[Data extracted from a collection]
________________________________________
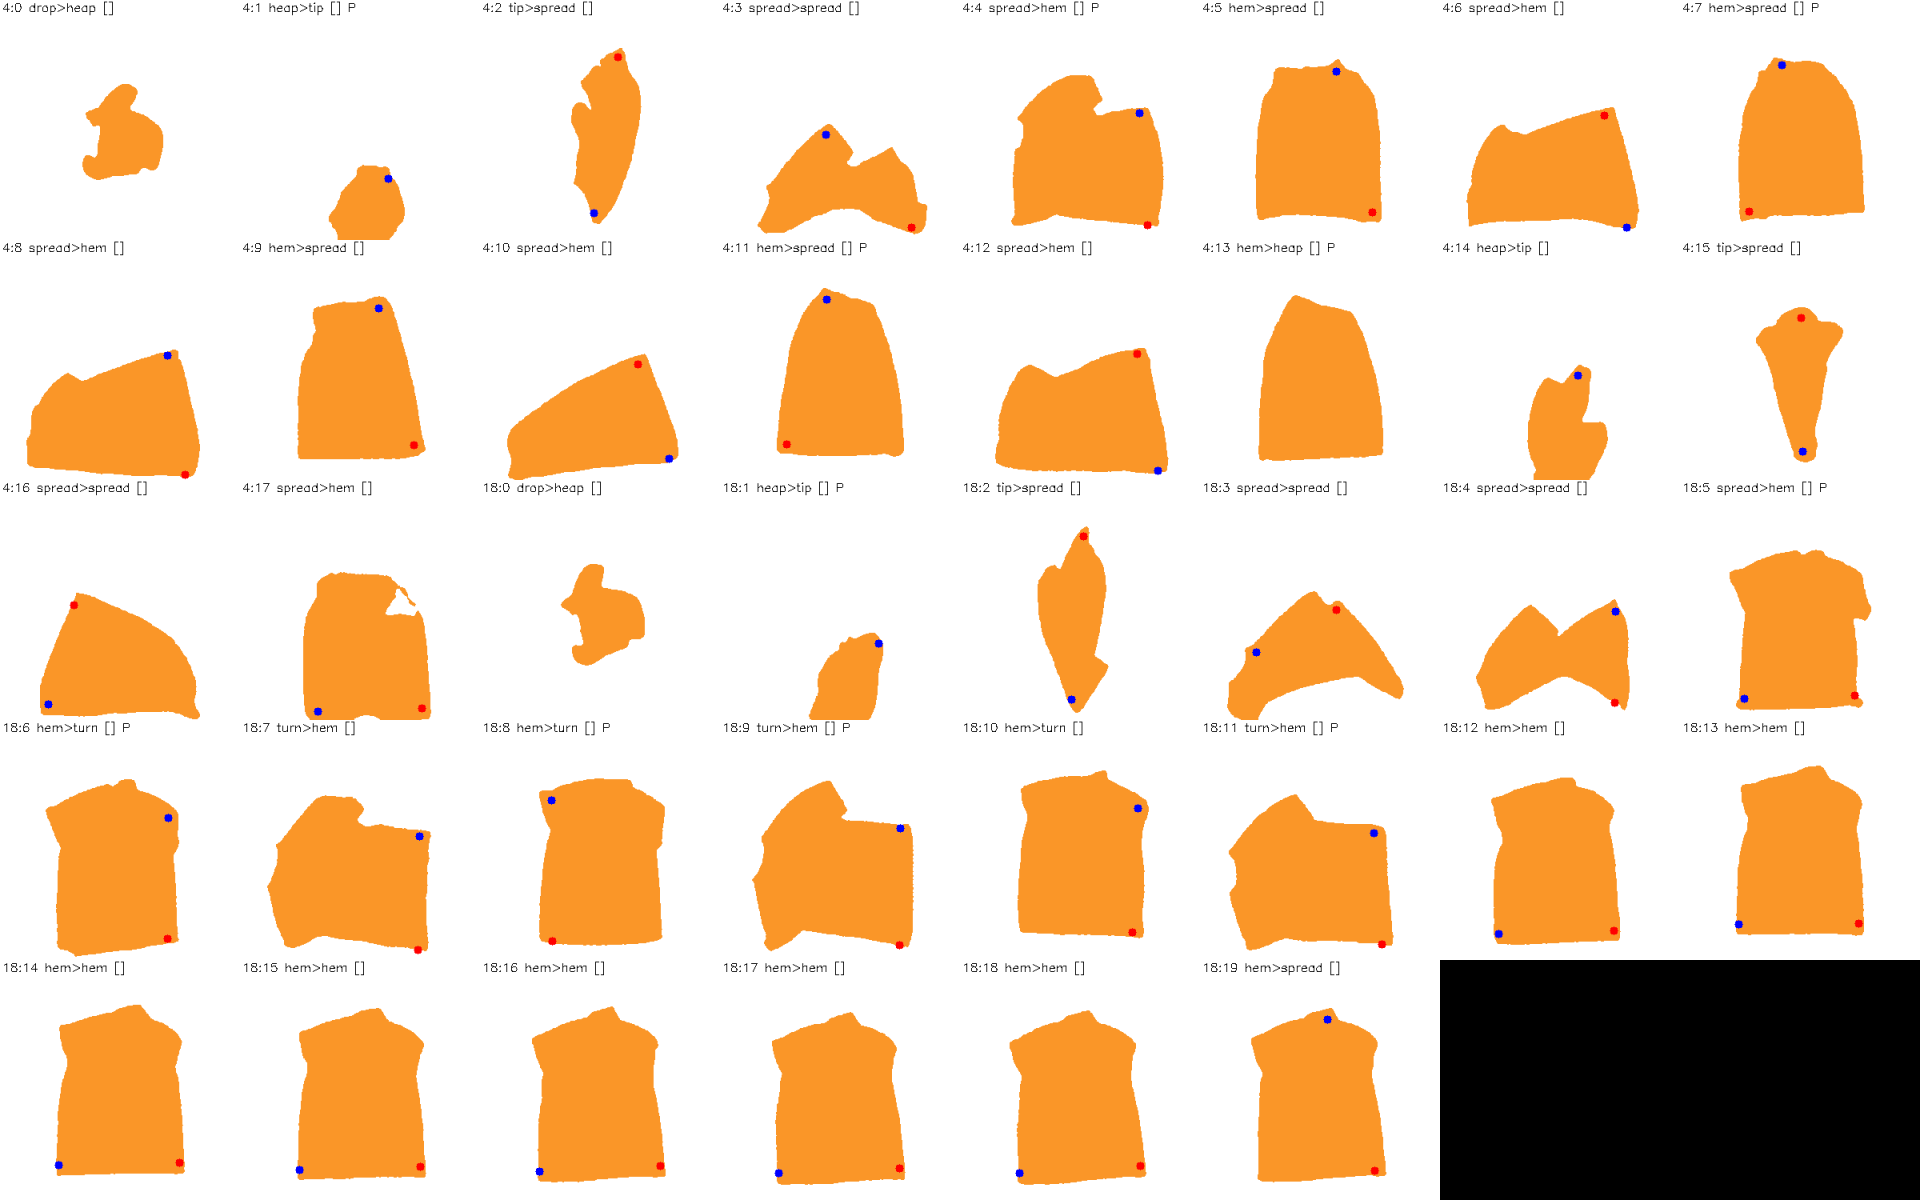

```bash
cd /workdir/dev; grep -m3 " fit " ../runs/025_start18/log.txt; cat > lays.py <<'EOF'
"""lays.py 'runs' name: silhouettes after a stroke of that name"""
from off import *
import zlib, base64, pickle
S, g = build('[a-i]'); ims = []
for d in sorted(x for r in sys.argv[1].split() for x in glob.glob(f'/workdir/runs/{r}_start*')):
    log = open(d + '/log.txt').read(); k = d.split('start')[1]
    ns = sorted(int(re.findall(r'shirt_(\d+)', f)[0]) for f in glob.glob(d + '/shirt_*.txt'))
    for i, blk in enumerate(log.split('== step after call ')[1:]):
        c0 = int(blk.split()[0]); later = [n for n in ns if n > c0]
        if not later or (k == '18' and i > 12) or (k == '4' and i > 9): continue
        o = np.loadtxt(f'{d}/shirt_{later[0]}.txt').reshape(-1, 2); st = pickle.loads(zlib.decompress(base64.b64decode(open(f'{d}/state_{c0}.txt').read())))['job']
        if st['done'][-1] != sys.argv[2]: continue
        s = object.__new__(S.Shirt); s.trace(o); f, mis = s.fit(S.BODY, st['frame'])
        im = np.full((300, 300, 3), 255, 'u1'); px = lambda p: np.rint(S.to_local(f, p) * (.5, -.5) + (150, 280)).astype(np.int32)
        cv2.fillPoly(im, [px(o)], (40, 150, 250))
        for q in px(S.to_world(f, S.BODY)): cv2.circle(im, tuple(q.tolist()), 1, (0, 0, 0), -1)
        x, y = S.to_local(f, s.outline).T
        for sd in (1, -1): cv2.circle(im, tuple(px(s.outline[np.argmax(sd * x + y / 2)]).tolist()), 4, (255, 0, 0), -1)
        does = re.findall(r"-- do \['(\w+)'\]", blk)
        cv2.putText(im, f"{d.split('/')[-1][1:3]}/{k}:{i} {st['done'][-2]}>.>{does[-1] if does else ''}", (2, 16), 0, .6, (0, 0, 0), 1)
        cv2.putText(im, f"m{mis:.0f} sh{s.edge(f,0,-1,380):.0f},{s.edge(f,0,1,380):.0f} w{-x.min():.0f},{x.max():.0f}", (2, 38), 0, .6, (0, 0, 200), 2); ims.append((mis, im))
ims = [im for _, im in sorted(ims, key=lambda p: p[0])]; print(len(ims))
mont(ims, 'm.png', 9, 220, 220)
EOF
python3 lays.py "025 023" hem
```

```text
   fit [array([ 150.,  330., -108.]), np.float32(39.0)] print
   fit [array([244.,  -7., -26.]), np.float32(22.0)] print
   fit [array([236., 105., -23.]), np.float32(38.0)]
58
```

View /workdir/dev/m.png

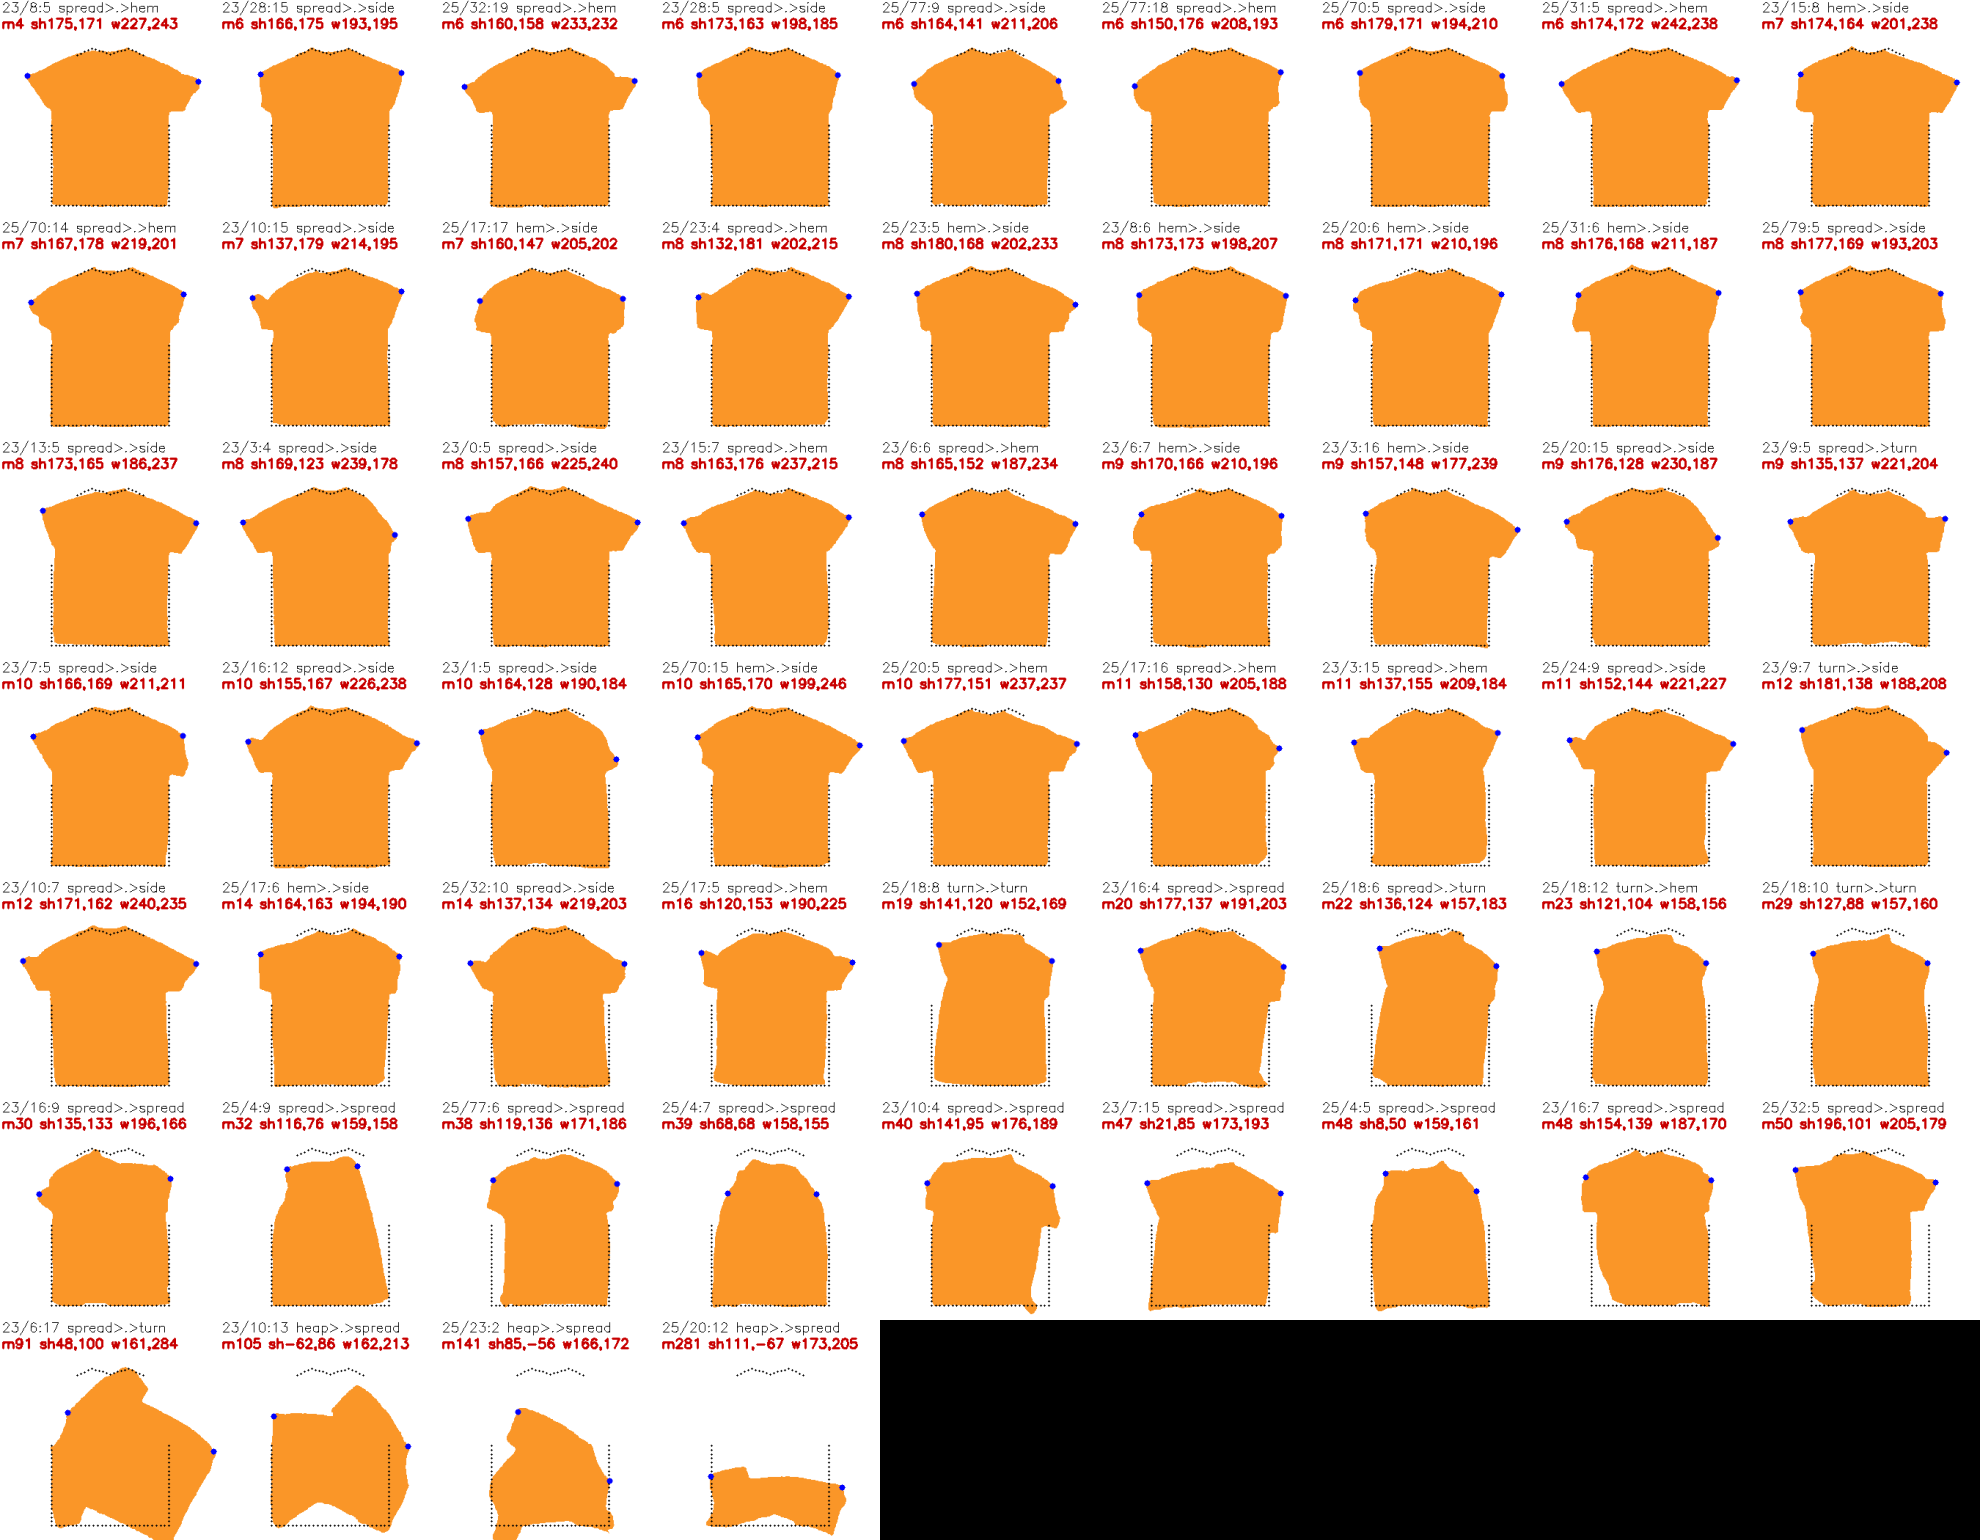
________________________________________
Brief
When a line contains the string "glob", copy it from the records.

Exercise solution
for d in sorted(x for r in sys.argv[1].split() for x in glob.glob(f'/workdir/runs/{r}_start*')):
    ns = sorted(int(re.findall(r'shirt_(\d+)', f)[0]) for f in glob.glob(d + '/shirt_*.txt'))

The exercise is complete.